If you want a fascinating insight into the conflicted mind of a movie star at the top of their game, try reading any Burt Reynolds interview from the 1970s and ’80s. At this time, Reynolds was legitimately the biggest draw in Hollywood, but his disarming honesty in interview situations meant he often revealed an inferiority complex about his acting and its critical response.
Indeed, if Reynolds was to be believed in that era, he simultaneously had no regrets about making any of the blockbusting action comedies he was known for, but also didn’t think any of them were good movies, either. He desperately wanted to be taken “seriously” by critics as an actor because he put a lot of work into his career. Still, at the same time, he routinely made movies critics were always likely to hate because he didn’t want to lose his appeal to mass audiences. These driving forces were usually at odds, and Reynolds knew it.
Fascinatingly, Reynolds believed critics treated his pictures differently from those made by other top actors of the day, leading to an unfair double standard. He pointed to the characters he played in movies like Paternity (“a sexist jerk”), Smokey and the Bandit (“a showoff” without “one redeeming feature”), and The End (“a selfish crybaby”). To him, these were risky roles to tackle, but he claimed, “Because it’s me playing the part, people say, ‘It’s just old Burt doing what everybody wants him to do.’ If it had been Jack Nicholson, they would have raved about how courageous he was to play a conceited son of a bitch.”
Within this push and pull between commercial success and artistic freedom, Reynolds sometimes made it sound like critics victimised him, yet he also craved their approval. So, if the critical community ripped apart one of his films, sometimes he’d defend that movie to the death, but on other occasions, he’d admit it was a money gig that he always thought was subpar. In fact, when it came to badmouthing his own movies, it didn’t matter if the film was one of his most beloved hits or a picture that sank without a trace: Reynolds would be honest about it.

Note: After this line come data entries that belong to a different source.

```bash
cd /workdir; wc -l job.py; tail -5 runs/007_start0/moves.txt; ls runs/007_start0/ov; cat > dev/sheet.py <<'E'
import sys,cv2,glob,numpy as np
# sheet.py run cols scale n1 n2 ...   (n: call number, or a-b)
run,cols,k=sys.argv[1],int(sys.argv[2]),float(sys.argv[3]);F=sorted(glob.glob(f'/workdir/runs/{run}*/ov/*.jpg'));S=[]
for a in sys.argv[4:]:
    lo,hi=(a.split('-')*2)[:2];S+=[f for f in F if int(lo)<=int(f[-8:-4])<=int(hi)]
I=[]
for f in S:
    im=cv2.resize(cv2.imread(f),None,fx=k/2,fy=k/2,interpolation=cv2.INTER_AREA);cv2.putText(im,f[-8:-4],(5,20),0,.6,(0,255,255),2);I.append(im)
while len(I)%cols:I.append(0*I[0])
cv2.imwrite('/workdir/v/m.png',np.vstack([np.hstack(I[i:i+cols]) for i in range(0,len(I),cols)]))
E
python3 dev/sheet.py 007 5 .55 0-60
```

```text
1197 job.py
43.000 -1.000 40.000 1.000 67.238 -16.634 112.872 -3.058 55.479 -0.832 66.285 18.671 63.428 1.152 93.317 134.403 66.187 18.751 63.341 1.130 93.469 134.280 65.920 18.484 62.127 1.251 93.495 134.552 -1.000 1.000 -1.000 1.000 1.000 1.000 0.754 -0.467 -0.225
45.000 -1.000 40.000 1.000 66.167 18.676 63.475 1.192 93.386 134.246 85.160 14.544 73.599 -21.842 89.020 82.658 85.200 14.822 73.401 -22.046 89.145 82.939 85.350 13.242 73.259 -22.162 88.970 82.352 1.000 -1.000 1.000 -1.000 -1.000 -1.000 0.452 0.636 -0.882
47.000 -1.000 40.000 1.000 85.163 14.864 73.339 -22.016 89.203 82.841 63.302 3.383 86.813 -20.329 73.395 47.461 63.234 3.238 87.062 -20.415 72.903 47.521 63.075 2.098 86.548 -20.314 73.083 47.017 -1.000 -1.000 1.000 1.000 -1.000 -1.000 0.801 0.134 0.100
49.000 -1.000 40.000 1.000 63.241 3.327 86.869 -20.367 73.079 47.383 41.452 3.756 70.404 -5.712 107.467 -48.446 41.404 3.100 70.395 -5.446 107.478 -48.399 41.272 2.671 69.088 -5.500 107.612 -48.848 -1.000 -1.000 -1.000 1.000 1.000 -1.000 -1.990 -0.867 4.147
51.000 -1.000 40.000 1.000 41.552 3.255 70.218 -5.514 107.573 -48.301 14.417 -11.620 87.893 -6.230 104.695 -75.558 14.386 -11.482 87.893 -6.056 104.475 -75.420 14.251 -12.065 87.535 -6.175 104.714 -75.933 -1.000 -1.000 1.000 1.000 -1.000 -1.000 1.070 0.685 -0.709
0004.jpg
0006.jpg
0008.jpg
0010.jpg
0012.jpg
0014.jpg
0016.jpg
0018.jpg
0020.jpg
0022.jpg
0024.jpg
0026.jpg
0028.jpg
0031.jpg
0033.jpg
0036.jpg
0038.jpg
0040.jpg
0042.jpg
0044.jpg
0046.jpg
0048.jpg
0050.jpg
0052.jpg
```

While some criticism stung Reynolds so deeply he held onto it for years, other times it was like water off a duck’s back. Case in point: The Cannonball Run, a car-centric action comedy that spawned a sequel in ’83, also starring Reynolds. “It’s very strange about criticism,” Reynolds admitted to The New York Times in ’81. “It probably has something to do with how much of me is in the project.”
Astonishingly, Reynolds admitted that Cannonball Run, which was released only six months before the interview to great fanfare and enormous box office, was a film he starred in “for all the wrong reasons.” He revealed he only agreed to make the film to help out his good friend Hal Needham, who had also directed him in Hooper and the similarly automobile-themed Smokey and the Bandit, and because he was offered an eye-watering payday. “I never liked it,” Reynolds confessed, but added that he “felt it was immoral to turn down that kind of money.”
Therefore, in Reynolds’ view, it was no real skin off his nose when critics came for The Cannonball Run. He claimed he didn’t care, for example, that Roger Ebert dubbed it “an abdication of artistic responsibility at the lowest possible level of ambition” because he “rather deserved” the “disparaging remarks.” To Reynolds, this one was purely a money gig, and he admitted, “I suppose I sold out, so I couldn’t really object to what people wrote about me.”
Ultimately, was this really how Reynolds felt? Or was he just trying to soften the blow from another critical flaying? Only the conflicted star himself knew the answer to that question.